Over the period, Carmignac Patrimoine posted a positive performance of +3.75% (A EUR share), slightly below that of its reference indicator (+4.19%). The fund ended the year with a positive performance of +2.20%, compared with +7.73% for its reference indicator1.
The year 2023 ended on a similar note to the start of the year, buoyed by a fairytale scenario that saw both equity and fixed income markets rise sharply. Indeed, the cocktail of weaker-than-expected consumer and employment data in the US, combined with a stronger-than-expected slowdown in inflation, helped trigger a greater appetite for risk among investors in the final quarter. This was also reflected in communications from central banks, which did more than announce a definitive pause in their rate hike cycles, and evoked the prospect of a rate cut for the coming year in the case of the US Federal Reserve. On the bond front, long yields fell considerably, with the German 10-yr yield easing by -85bp to 2% and the US 10-yr yield falling by -70bp to 3.88%, benefiting from expectations of monetary easing in 2024. A similar observation can be made of credit spreads, which narrowed by -118bp on the Xover index during the observation period, returning to a valuation level prior to the start of the war between Russia and Ukraine, thus arguing for a form of vigilance despite a still-attractive carry. The trend is similar for equities, which saw their valuations substantially inflate over the quarter, as in the case of US equities, which are now paying on average x19.6 expected earnings. While this long-awaited market rebound comes more than a year after inflation peaked, the historical performance of the last two months must be set against the complexity of the current environment. Indeed, the geopolitical situation has deteriorated considerably with rising tensions in the Middle East, growing deficits will have to be financed and the cyclical component of inflation remains high. At the same time, China has continued to sink into a deflationary spiral, weakening the world economy's growth prospects at a time when the US consumer is beginning to show signs of slowing. Lastly, while inflation did fall on both sides of the Atlantic, this slowdown was due more to the most volatile components, such as energy, which benefited from favourable base effects. The road ahead for core inflation to return to the central bankers' target will probably be much longer, and potentially more painful, than the market is taking it for granted.

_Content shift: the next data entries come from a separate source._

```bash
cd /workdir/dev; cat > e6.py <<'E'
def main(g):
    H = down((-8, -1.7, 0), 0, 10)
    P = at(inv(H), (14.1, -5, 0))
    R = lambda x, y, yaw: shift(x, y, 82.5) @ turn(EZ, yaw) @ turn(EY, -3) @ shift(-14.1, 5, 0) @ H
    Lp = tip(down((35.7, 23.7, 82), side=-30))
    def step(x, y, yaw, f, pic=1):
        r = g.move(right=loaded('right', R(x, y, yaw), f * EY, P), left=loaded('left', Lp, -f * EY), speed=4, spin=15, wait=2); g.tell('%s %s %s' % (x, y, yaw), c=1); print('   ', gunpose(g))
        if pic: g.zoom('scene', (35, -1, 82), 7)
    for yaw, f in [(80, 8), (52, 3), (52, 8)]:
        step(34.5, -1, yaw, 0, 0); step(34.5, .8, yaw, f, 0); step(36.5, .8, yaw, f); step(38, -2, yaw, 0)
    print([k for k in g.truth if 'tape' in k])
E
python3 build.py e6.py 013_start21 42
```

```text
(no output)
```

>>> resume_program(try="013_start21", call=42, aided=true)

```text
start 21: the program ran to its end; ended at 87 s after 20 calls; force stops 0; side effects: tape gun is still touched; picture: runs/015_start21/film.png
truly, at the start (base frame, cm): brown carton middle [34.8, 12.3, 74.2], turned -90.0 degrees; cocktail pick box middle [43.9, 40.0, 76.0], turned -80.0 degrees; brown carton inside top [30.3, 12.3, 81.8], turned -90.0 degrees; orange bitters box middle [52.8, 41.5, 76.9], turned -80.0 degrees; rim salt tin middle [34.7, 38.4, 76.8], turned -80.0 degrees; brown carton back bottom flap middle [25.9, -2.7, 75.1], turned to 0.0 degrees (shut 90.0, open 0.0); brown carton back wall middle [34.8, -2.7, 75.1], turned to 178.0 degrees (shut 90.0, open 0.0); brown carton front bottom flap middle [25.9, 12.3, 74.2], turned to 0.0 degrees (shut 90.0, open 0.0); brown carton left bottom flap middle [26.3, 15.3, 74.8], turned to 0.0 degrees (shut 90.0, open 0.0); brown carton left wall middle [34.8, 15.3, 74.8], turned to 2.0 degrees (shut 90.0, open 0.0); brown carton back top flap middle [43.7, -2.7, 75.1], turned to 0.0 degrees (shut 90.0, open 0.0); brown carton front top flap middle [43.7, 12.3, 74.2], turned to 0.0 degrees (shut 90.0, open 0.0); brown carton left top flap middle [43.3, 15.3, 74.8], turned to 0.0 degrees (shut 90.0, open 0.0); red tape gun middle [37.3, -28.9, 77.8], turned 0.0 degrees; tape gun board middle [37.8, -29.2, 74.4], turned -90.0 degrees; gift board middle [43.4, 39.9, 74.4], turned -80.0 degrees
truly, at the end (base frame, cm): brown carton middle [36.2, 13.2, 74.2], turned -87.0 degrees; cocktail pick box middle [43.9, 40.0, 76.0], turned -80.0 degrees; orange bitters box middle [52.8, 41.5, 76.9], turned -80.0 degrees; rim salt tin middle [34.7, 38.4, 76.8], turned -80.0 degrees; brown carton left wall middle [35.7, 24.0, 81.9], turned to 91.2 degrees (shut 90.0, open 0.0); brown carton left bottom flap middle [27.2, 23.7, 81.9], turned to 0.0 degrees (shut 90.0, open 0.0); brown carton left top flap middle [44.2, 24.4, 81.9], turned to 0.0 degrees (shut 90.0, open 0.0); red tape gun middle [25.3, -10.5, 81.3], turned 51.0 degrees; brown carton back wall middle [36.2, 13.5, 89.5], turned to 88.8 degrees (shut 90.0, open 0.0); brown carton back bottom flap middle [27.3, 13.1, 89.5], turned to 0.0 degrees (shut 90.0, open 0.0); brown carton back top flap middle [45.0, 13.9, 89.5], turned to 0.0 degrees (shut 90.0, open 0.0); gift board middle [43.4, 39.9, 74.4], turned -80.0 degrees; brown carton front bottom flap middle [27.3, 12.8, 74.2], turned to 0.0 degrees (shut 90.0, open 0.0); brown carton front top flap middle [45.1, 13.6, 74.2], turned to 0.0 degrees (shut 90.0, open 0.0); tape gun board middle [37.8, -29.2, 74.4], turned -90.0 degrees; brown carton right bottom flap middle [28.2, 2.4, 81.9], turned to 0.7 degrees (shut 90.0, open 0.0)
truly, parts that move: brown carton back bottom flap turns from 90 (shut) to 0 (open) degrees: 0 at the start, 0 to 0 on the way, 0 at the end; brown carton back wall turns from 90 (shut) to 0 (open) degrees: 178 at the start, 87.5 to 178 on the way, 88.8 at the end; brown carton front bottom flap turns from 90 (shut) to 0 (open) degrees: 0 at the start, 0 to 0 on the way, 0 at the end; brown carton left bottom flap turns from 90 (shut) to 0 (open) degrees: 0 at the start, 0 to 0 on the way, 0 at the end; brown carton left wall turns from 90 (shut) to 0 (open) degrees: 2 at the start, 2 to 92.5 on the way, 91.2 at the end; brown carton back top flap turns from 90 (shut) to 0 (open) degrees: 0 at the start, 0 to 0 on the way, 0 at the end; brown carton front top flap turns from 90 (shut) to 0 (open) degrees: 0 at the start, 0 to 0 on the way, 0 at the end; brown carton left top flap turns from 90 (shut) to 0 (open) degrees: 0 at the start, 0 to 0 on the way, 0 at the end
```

Over the year, the fund delivered a positive absolute performance, benefiting from its equity engine and exposure to credit assets, notably financial subordinated debt and structured credit. On the other hand, relative performance was down due to the negative contribution of our hedging strategies, particularly on the equity front in the first quarter. More specifically, during the last quarter (and the installation of the new management team), the fund took full advantage of the flexibility of its mandate to mitigate the market downturn during October, and then to capture the strong rebound of the last two months of the year, resulting in a significantly positive performance. In fact, our net exposure to equities was managed dynamically, fluctuating between 17% at the beginning of the period and 42% at the end. Within the equities portfolio, we have begun to desensitize the portfolio from the most sought-after stocks that drove equity market performance in 2023, in favor of defensive sectors such as healthcare and consumer staples, on the one hand, and high-potential assets such as emerging markets, on the other. Interest-rate and currency management was not outdone, with recurrent profit-taking on core rates over the observation period resulting in a reduction in the portfolio's interest-rate sensitivity from 3.3 to 1.3. Our exposure to the dollar was also trimmed from 33% to 21.5%, in favor of currency themes linked to commodity-producing countries and the Japanese yen, whose economy is emerging from a long period of deflation and whose reservoir of performance remains intact. We are approaching the start of the year with a measured positioning in terms of both interest-rate risk and equity risk. Indeed, while the positive correlation between equity and bond prices has been favourable in recent months, expectations seem particularly optimistic on the disinflation front, as well as in terms of future rate cuts and corporate earnings expectations. The main vulnerability lies in the contradiction between an aggressive rate-cutting cycle in the US this spring and a benign economic growth trajectory.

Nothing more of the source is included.